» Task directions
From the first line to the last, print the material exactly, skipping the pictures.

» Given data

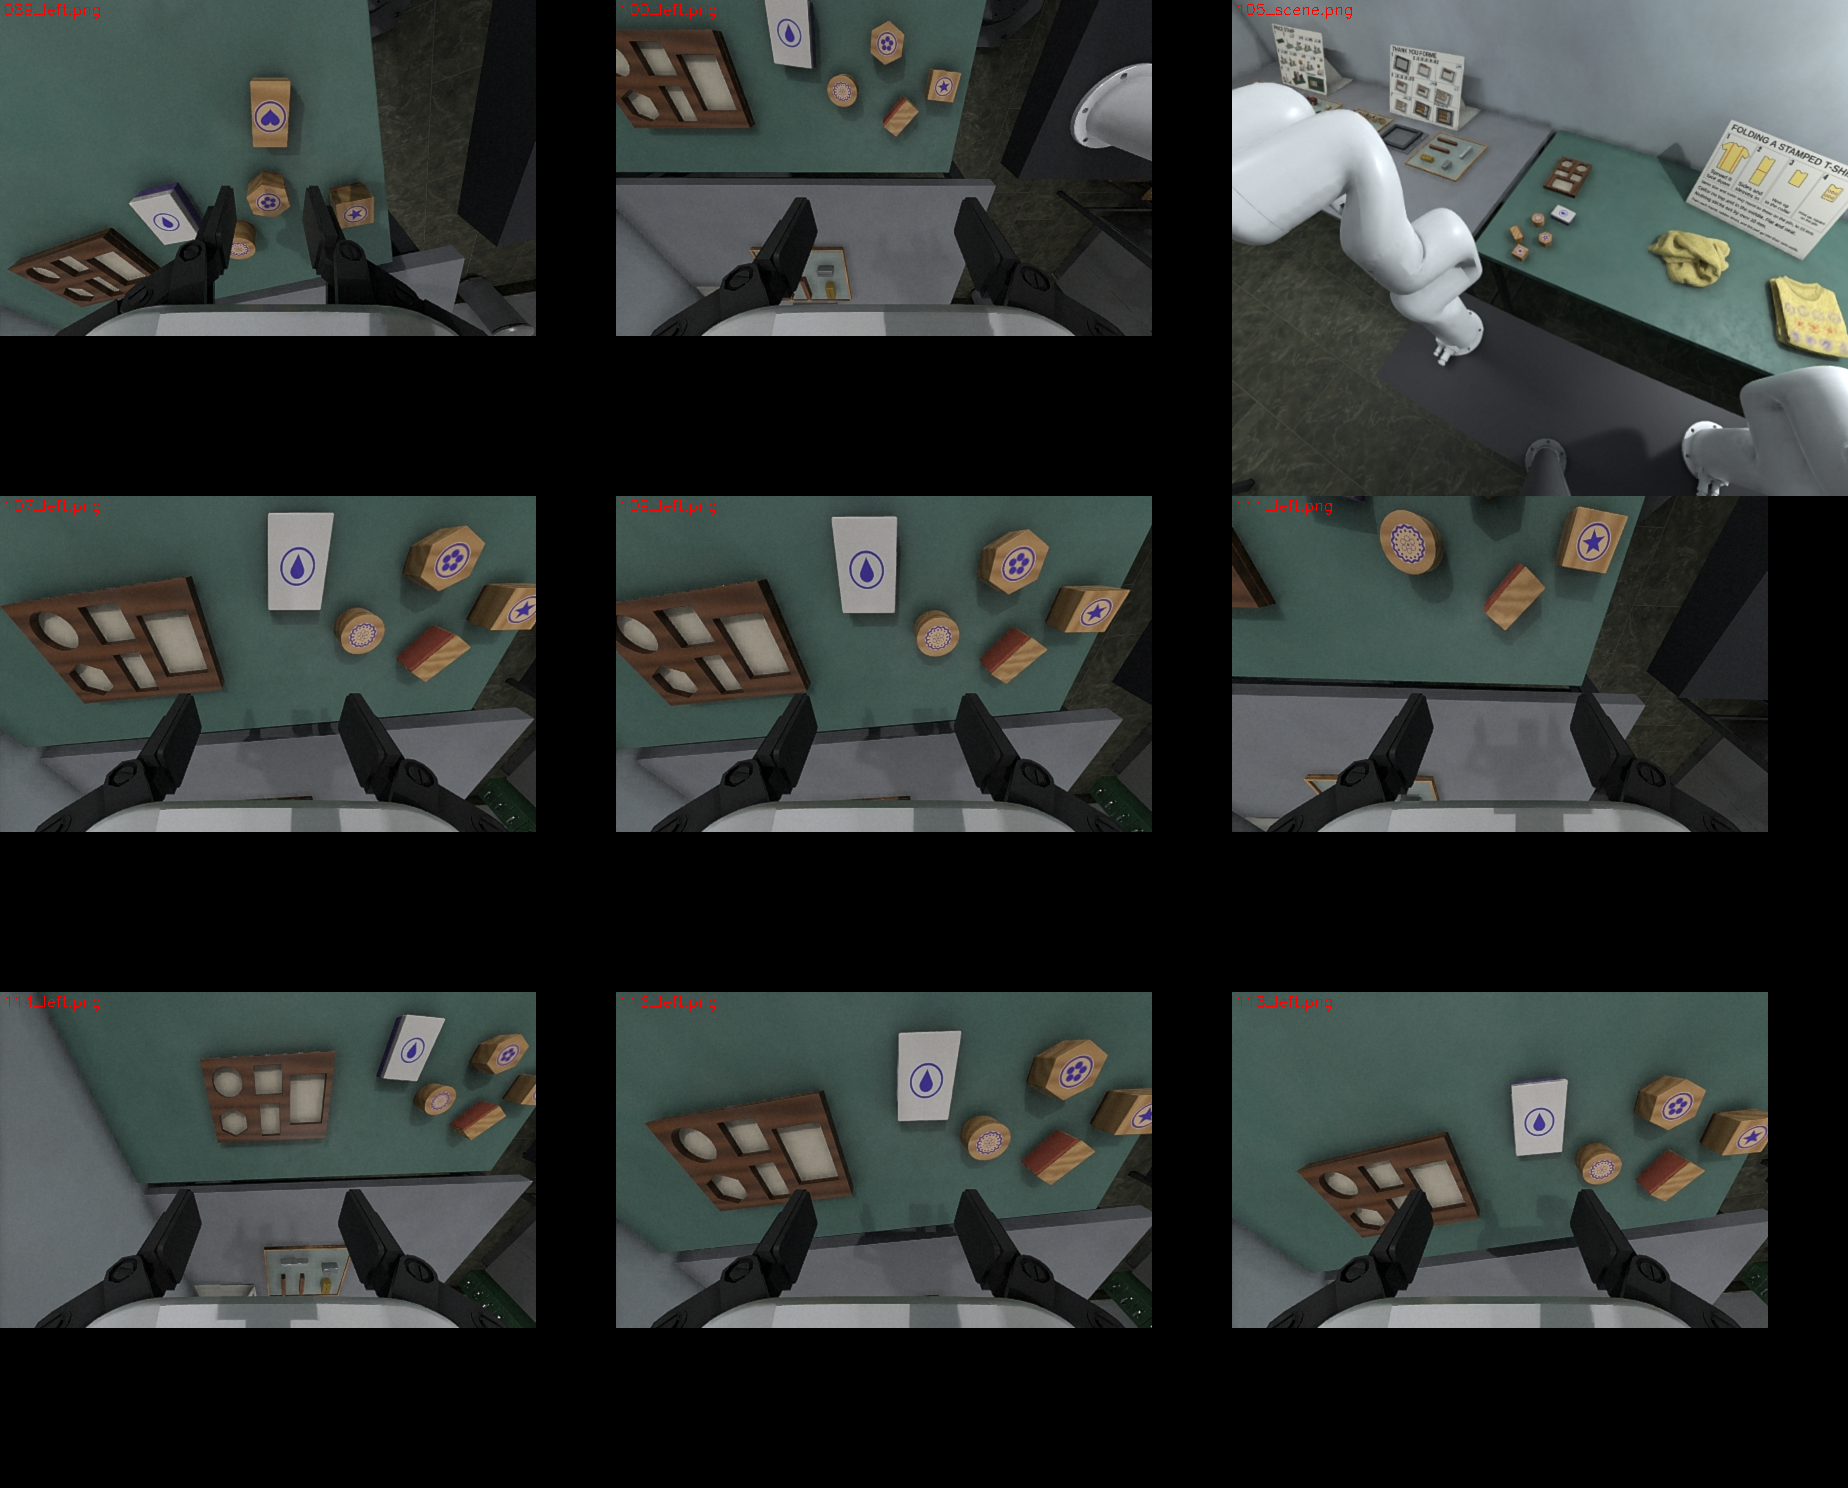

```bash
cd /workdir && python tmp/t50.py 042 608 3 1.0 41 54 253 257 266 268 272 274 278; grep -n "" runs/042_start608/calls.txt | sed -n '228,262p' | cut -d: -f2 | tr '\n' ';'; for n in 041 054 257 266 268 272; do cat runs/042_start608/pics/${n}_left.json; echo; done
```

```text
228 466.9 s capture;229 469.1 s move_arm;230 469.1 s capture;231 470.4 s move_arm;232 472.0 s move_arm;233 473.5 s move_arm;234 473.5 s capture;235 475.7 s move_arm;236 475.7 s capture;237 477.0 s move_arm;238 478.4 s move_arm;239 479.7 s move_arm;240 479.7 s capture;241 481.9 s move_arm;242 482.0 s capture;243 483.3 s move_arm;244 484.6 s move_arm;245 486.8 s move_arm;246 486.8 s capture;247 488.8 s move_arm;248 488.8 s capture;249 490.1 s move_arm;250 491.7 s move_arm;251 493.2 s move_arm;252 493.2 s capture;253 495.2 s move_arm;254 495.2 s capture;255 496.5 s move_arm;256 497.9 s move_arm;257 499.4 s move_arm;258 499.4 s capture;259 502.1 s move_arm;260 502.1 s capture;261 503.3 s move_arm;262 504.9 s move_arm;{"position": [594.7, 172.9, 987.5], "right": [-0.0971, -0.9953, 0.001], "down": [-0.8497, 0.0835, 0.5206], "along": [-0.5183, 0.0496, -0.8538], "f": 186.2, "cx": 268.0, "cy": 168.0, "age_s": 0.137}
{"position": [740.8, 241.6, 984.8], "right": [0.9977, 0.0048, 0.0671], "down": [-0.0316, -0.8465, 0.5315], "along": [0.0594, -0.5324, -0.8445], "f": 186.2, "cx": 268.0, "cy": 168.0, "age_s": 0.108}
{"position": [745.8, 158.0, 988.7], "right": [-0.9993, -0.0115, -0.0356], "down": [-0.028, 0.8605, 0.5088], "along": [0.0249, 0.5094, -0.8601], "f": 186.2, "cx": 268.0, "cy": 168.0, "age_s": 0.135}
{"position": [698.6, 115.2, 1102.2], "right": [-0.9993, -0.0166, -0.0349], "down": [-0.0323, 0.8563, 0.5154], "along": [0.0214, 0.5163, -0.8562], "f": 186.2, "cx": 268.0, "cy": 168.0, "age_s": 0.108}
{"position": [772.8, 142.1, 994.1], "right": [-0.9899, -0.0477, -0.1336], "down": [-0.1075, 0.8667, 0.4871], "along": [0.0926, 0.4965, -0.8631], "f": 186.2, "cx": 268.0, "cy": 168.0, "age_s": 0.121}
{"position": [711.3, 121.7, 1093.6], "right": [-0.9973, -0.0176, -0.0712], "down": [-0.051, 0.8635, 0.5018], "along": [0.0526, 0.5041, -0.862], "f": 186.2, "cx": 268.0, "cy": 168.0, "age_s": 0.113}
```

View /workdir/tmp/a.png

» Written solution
```bash
cd /workdir && python tmp/t50.py 042 608 3 1.0 41 54 253 257 266 268 272 274 278; grep -n "" runs/042_start608/calls.txt | sed -n '228,262p' | cut -d: -f2 | tr '\n' ';'; for n in 041 054 257 266 268 272; do cat runs/042_start608/pics/${n}_left.json; echo; done
```

```text
228 466.9 s capture;229 469.1 s move_arm;230 469.1 s capture;231 470.4 s move_arm;232 472.0 s move_arm;233 473.5 s move_arm;234 473.5 s capture;235 475.7 s move_arm;236 475.7 s capture;237 477.0 s move_arm;238 478.4 s move_arm;239 479.7 s move_arm;240 479.7 s capture;241 481.9 s move_arm;242 482.0 s capture;243 483.3 s move_arm;244 484.6 s move_arm;245 486.8 s move_arm;246 486.8 s capture;247 488.8 s move_arm;248 488.8 s capture;249 490.1 s move_arm;250 491.7 s move_arm;251 493.2 s move_arm;252 493.2 s capture;253 495.2 s move_arm;254 495.2 s capture;255 496.5 s move_arm;256 497.9 s move_arm;257 499.4 s move_arm;258 499.4 s capture;259 502.1 s move_arm;260 502.1 s capture;261 503.3 s move_arm;262 504.9 s move_arm;{"position": [594.7, 172.9, 987.5], "right": [-0.0971, -0.9953, 0.001], "down": [-0.8497, 0.0835, 0.5206], "along": [-0.5183, 0.0496, -0.8538], "f": 186.2, "cx": 268.0, "cy": 168.0, "age_s": 0.137}
{"position": [740.8, 241.6, 984.8], "right": [0.9977, 0.0048, 0.0671], "down": [-0.0316, -0.8465, 0.5315], "along": [0.0594, -0.5324, -0.8445], "f": 186.2, "cx": 268.0, "cy": 168.0, "age_s": 0.108}
{"position": [745.8, 158.0, 988.7], "right": [-0.9993, -0.0115, -0.0356], "down": [-0.028, 0.8605, 0.5088], "along": [0.0249, 0.5094, -0.8601], "f": 186.2, "cx": 268.0, "cy": 168.0, "age_s": 0.135}
{"position": [698.6, 115.2, 1102.2], "right": [-0.9993, -0.0166, -0.0349], "down": [-0.0323, 0.8563, 0.5154], "along": [0.0214, 0.5163, -0.8562], "f": 186.2, "cx": 268.0, "cy": 168.0, "age_s": 0.108}
{"position": [772.8, 142.1, 994.1], "right": [-0.9899, -0.0477, -0.1336], "down": [-0.1075, 0.8667, 0.4871], "along": [0.0926, 0.4965, -0.8631], "f": 186.2, "cx": 268.0, "cy": 168.0, "age_s": 0.121}
{"position": [711.3, 121.7, 1093.6], "right": [-0.9973, -0.0176, -0.0712], "down": [-0.051, 0.8635, 0.5018], "along": [0.0526, 0.5041, -0.862], "f": 186.2, "cx": 268.0, "cy": 168.0, "age_s": 0.113}
```

View /workdir/tmp/a.png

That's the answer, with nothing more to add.